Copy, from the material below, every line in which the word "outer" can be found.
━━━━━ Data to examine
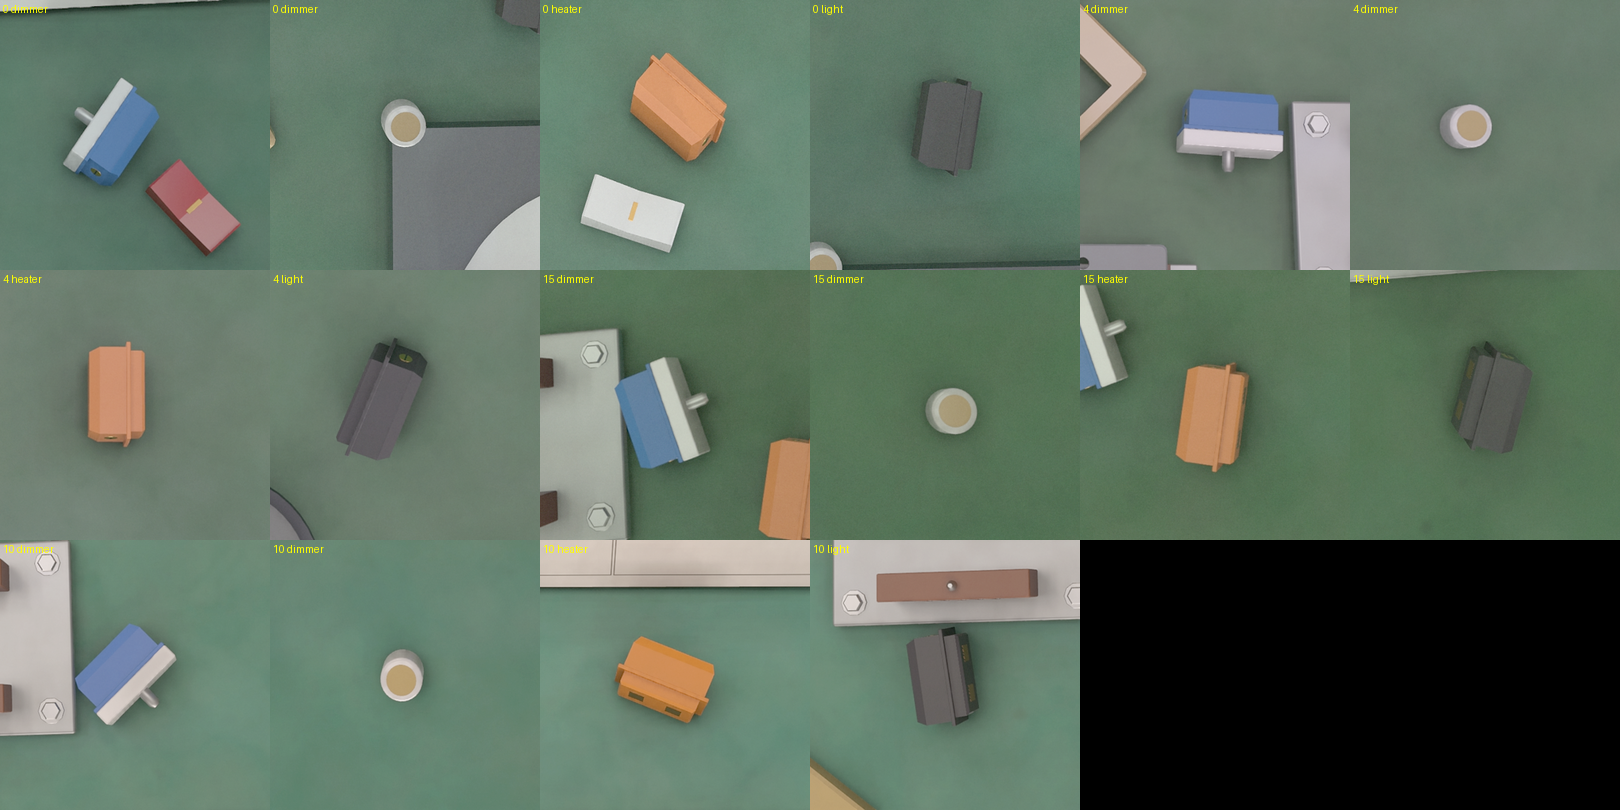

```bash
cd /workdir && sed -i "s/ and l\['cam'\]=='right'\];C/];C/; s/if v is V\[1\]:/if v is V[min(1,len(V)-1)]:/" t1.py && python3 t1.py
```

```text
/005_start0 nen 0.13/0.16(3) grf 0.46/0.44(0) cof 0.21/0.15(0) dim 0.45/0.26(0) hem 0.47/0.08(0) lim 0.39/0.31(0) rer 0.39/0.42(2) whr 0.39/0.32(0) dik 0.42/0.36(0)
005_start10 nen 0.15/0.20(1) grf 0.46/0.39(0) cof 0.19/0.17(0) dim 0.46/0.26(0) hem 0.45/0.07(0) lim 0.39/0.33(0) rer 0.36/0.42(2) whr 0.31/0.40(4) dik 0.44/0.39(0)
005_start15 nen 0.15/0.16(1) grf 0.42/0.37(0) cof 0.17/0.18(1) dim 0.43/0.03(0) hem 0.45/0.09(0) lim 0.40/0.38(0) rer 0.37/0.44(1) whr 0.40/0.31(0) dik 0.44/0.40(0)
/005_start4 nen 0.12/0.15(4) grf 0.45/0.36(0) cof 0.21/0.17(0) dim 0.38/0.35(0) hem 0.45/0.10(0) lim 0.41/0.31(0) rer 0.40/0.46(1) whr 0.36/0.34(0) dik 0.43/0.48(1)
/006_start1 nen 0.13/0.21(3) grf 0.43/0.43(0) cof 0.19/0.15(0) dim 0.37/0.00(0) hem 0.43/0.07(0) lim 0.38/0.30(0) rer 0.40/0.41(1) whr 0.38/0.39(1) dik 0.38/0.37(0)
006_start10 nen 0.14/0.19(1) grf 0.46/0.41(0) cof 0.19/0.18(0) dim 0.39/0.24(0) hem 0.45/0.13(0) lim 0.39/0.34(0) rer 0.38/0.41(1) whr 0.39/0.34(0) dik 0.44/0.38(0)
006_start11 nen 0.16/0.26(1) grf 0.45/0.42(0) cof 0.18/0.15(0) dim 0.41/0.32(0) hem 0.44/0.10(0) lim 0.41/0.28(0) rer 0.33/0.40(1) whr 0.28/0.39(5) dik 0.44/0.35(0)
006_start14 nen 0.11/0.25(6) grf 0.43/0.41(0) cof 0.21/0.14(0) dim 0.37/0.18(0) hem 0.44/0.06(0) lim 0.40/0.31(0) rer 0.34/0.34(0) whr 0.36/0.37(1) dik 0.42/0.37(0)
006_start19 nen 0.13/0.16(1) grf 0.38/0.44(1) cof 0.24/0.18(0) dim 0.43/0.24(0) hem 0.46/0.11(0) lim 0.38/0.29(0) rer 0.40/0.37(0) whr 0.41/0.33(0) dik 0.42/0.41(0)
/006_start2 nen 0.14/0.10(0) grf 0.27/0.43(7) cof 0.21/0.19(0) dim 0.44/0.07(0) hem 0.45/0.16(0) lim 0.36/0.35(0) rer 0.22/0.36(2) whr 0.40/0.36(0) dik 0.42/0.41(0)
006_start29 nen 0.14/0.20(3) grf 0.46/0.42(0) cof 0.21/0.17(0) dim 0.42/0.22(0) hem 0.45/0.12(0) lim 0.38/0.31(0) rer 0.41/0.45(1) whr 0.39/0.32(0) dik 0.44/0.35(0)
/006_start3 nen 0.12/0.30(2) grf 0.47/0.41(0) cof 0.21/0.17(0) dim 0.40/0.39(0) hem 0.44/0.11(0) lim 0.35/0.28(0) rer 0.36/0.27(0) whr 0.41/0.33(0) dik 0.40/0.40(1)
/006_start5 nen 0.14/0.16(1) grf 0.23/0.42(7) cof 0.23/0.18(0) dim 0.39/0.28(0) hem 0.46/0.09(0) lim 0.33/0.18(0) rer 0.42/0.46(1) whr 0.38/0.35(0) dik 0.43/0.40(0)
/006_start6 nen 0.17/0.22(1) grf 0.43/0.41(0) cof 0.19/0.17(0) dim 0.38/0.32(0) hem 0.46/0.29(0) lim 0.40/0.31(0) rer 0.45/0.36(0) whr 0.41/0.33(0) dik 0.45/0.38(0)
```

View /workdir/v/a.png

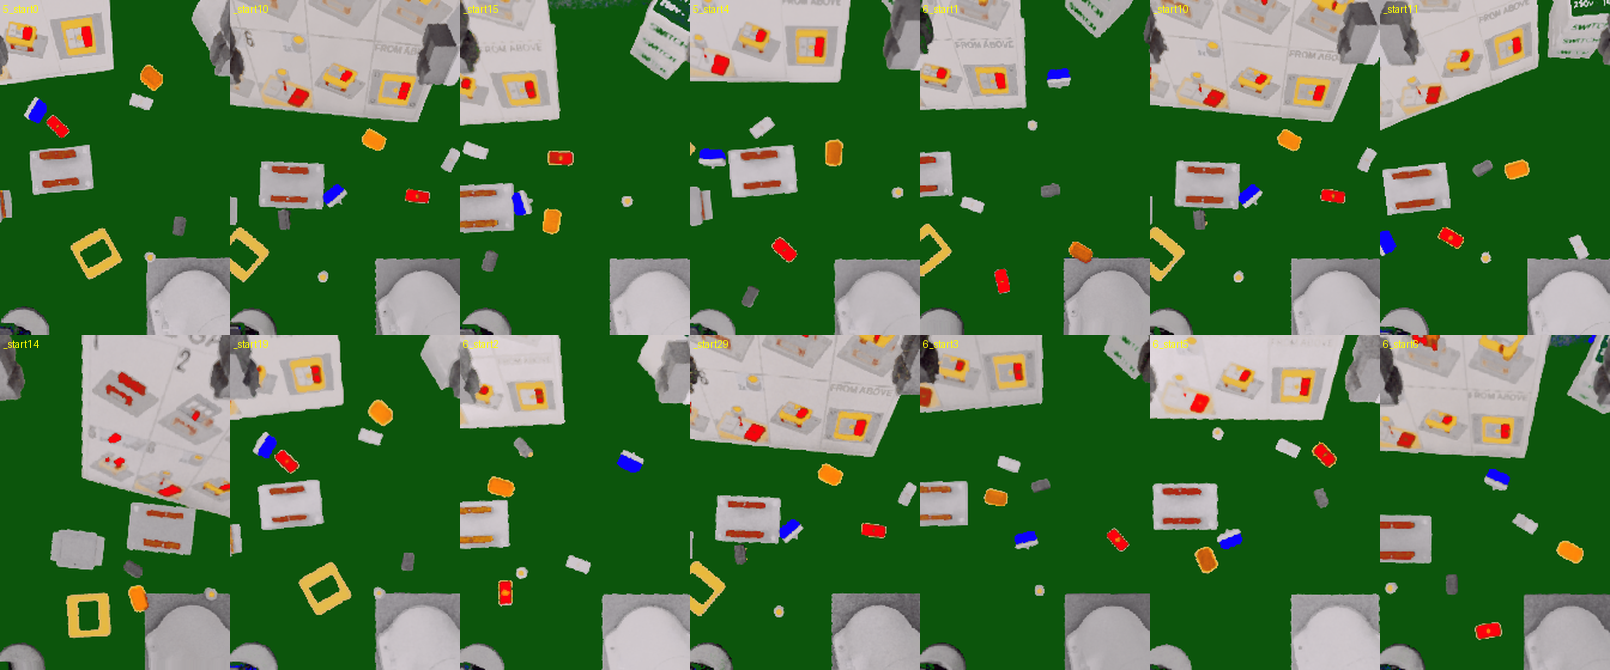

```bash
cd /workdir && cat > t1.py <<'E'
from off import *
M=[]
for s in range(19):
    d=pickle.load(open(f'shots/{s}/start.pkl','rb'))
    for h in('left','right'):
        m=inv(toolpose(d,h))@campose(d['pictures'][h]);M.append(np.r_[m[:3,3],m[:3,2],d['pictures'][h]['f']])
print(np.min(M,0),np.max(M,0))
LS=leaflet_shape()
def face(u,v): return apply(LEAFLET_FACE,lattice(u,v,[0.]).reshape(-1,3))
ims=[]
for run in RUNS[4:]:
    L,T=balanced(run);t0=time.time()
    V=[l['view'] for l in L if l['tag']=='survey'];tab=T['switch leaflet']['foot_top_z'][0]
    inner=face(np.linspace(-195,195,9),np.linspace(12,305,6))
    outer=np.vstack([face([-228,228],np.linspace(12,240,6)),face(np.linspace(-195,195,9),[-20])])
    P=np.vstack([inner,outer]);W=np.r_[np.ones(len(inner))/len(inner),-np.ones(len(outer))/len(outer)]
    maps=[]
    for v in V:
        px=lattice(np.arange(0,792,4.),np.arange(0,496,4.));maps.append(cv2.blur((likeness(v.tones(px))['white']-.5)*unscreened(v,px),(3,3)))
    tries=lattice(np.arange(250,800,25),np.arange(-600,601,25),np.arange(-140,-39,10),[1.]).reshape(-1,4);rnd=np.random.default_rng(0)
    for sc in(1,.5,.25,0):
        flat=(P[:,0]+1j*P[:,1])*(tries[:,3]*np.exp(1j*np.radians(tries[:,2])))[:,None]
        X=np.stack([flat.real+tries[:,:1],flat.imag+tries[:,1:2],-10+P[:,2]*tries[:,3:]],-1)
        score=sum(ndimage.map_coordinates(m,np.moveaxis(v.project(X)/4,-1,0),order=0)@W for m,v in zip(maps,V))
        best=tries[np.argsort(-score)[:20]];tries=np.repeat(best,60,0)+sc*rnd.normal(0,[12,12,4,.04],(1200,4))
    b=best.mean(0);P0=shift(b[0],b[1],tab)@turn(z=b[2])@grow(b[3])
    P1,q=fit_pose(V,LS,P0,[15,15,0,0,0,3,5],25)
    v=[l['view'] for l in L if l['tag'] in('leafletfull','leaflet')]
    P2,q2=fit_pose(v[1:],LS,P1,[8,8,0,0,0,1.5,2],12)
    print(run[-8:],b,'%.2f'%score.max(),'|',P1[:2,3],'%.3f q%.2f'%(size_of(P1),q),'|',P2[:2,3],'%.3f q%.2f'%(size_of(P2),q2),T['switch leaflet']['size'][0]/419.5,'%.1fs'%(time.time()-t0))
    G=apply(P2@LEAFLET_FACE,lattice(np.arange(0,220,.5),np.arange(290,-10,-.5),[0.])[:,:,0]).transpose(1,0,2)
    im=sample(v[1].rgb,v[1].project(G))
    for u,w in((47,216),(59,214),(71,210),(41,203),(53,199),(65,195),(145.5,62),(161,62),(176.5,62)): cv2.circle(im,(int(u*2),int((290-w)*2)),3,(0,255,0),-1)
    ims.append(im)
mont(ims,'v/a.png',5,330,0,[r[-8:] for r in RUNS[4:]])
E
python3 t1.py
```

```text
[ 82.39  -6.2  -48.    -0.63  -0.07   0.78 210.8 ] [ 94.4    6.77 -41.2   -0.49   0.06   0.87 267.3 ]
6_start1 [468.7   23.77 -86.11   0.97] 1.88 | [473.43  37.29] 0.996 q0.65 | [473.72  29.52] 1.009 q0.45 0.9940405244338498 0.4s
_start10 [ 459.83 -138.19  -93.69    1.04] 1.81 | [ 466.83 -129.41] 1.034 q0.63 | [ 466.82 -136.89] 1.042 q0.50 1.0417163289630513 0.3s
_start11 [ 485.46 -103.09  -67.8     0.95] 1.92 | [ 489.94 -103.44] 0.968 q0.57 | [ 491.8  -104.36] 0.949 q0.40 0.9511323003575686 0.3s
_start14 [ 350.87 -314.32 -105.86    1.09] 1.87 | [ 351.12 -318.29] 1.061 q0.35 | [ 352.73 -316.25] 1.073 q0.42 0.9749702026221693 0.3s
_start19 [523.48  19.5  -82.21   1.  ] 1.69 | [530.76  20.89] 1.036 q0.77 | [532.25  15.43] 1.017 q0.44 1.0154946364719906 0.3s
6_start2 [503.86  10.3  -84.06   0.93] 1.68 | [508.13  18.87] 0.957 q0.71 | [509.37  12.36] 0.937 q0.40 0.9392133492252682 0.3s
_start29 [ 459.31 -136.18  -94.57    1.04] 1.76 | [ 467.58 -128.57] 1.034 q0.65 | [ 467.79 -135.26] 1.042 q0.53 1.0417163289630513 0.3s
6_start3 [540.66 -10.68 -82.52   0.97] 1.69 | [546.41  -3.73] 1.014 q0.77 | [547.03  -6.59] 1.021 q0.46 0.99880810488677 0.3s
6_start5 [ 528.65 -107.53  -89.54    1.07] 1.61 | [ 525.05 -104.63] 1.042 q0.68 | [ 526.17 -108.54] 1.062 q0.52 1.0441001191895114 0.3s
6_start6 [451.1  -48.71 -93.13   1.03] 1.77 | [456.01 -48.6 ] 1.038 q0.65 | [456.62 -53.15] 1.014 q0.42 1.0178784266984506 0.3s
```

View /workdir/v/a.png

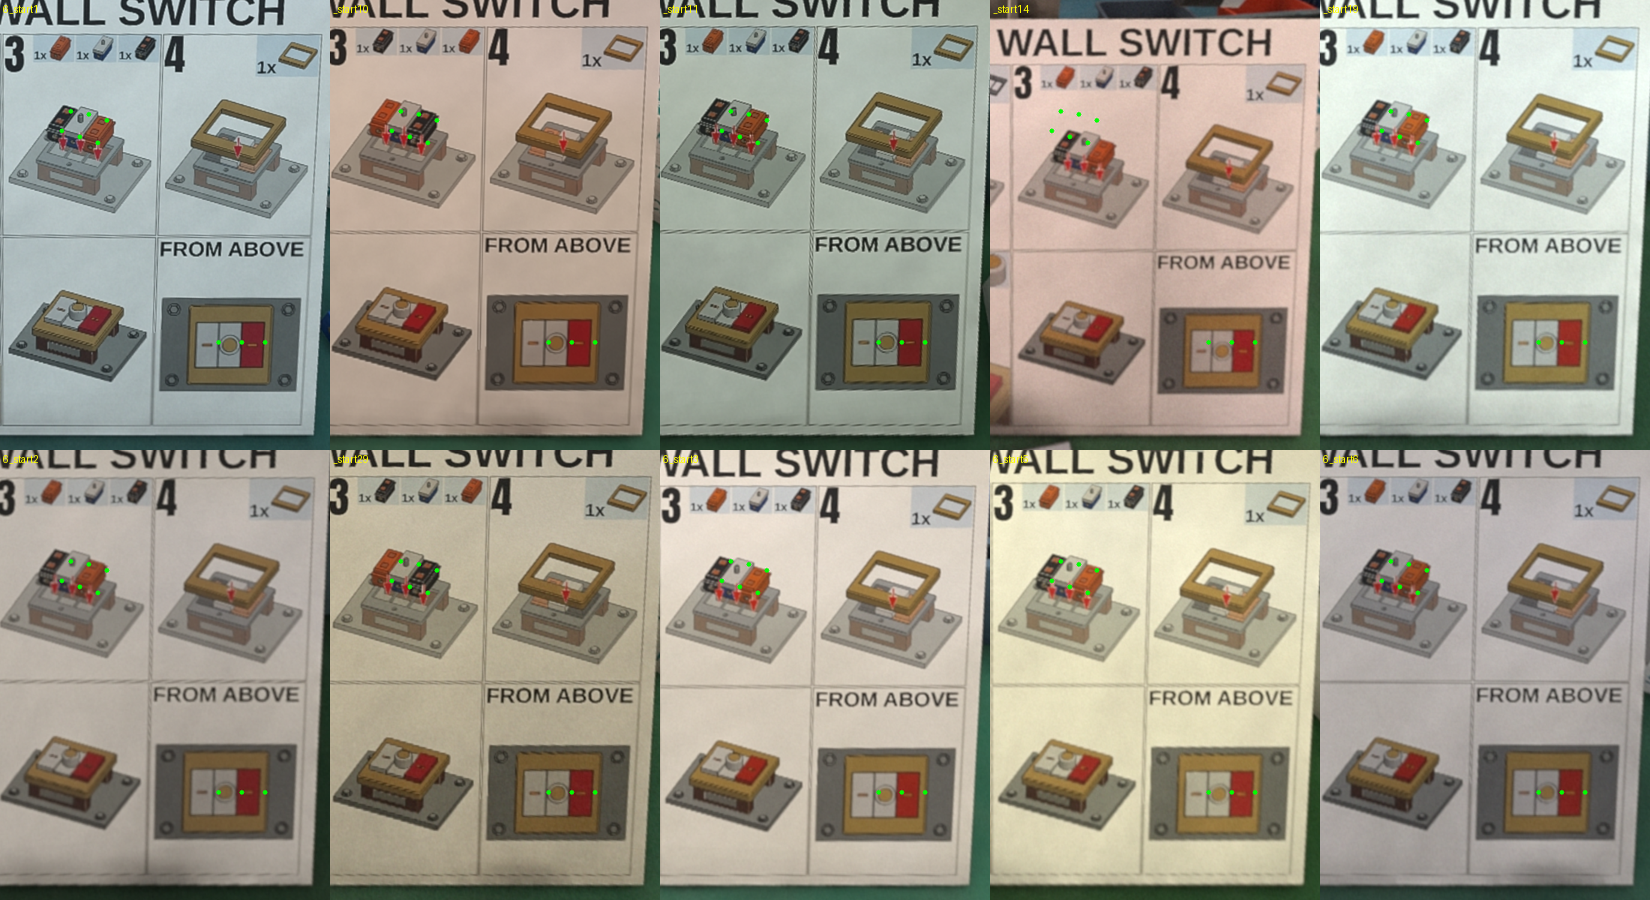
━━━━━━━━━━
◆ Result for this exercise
    outer=np.vstack([face([-228,228],np.linspace(12,240,6)),face(np.linspace(-195,195,9),[-20])])
    P=np.vstack([inner,outer]);W=np.r_[np.ones(len(inner))/len(inner),-np.ones(len(outer))/len(outer)]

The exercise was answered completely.